Нулевой номер
Шрифт:
Мы вошли в зал с красными стенами. Под облупленным потолком висела старая люстра из кованого железа, а за стойкой торчала оленья голова. Сотни пыльных бутылок с вином украшали собою стены. Стояли грубые деревянные столы. Браггадоччо сказал, что к часу ужина их покроют клетчатыми красными скатертями, а меню напишут мелом на грифельной доске, как во Франции в трактирах.
За столами восседали студенты вперемешку с отдельными представителями богемы, длинноволосыми, но не в стиле шестьдесят восьмого года, а по образу поэтов, носивших некогда широкополые шляпы и галстуки а-ля Лавальер. Еще там была пара подвыпивших старикашек. Не то они сохранялись в помещении с начала века, не то ресторан нанимал их каждый вечер как статистов. Нам подали блюдо с сыром, копчеными колбасами и колоннатским салом
– Ну что, неплохо, – не унимался Браггадоччо. – Ведь правда? Ведь точно тут чувство, будто находишься вне времени?
– Тебе так нравится Милан, которого нет?
– Я же сказал, меня тянет туда, в Милан моего деда и отца.
От выпитого глаза у него заблестели. Он вытер салфеткой кружок, образовавшийся от бутылки вина на старом дереве.
– Хотя моя семейная история… Дед был одним из так называемых главарей так называемого проклятого режима. После капитуляции его узнал партизан вот тут рядом на углу улицы, на углу улицы Каппуччо. И деда немедленно расстреляли тут же на улице. Отец узнал с опозданием об этом, потому что отец, верный заветам семьи, в сорок третьем завербовался добровольцем в Десятую МАС, его взяли в плен в Салу и отправили в концентрационный лагерь в Кольтано. Он чудом выбрался через год. Отпустили по недостаточности улик. Кроме того, начиная с сорок шестого года Тольятти стал проводить общую амнистию.
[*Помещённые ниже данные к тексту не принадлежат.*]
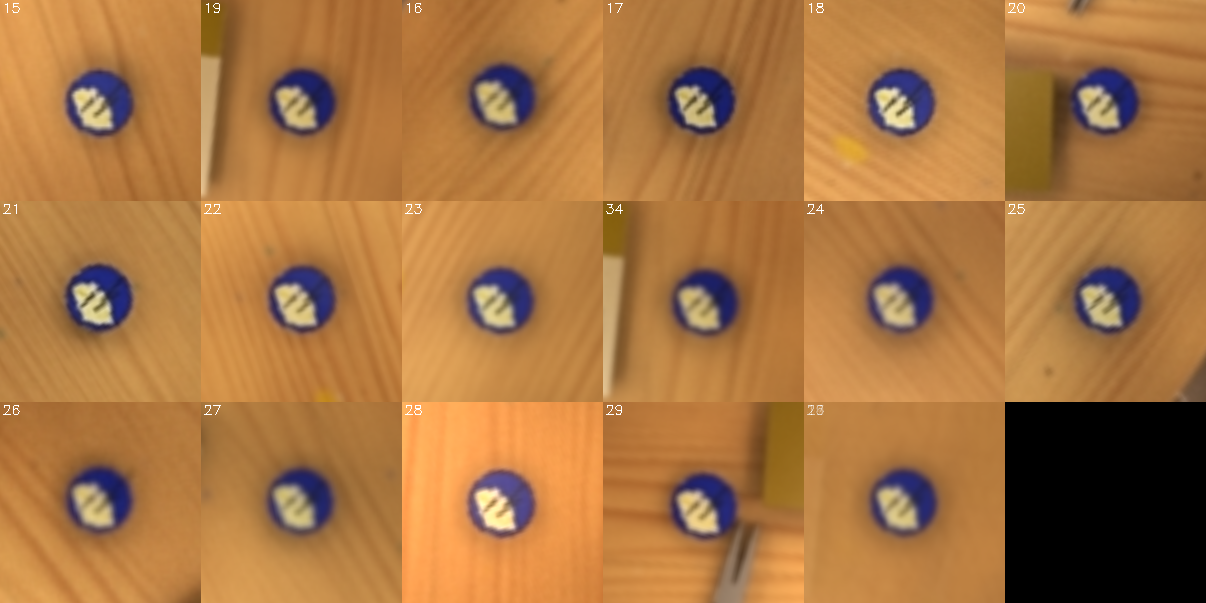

Парадоксы истории: коммунисты реабилитировали фашистов. Может быть, Тольятти и был прав, кстати. Надо же было восстанавливать нормальную жизнь. Нормой этой жизни, однако, было, что моего отца с его биографией и с биографией его отца в придачу не брали на работу. На всех на нас работала мать. Работала портнихой. Отец же потихоньку спивался. Помню только лицо с красными жилками и водянистые глаза. И тягучие разговоры. Он не оправдывал фашизм (идеалов у него не оставалось), но твердил, что антифашисты в своем стремлении заклеймить фашизм переусердствовали по части ужасов. Отец не верил, что целых шесть миллионов евреев было уничтожено в лагерях. То есть, я хочу уточнить, отец не то чтобы утверждал, как некоторые, будто не было Катастрофы, но не верил и в версию истории, выстроенную победителями. Сплошные преувеличения, повторял он. Вот пишут, будто посередине одного лагеря были горы одежды с убитых высотою более ста метров. Высотою сто метров! Ну ведь это же ни в какие ворота, говорил отец. Ты подумай, конус в сотню метров по диаметру будет далеко превосходить размеры лагеря.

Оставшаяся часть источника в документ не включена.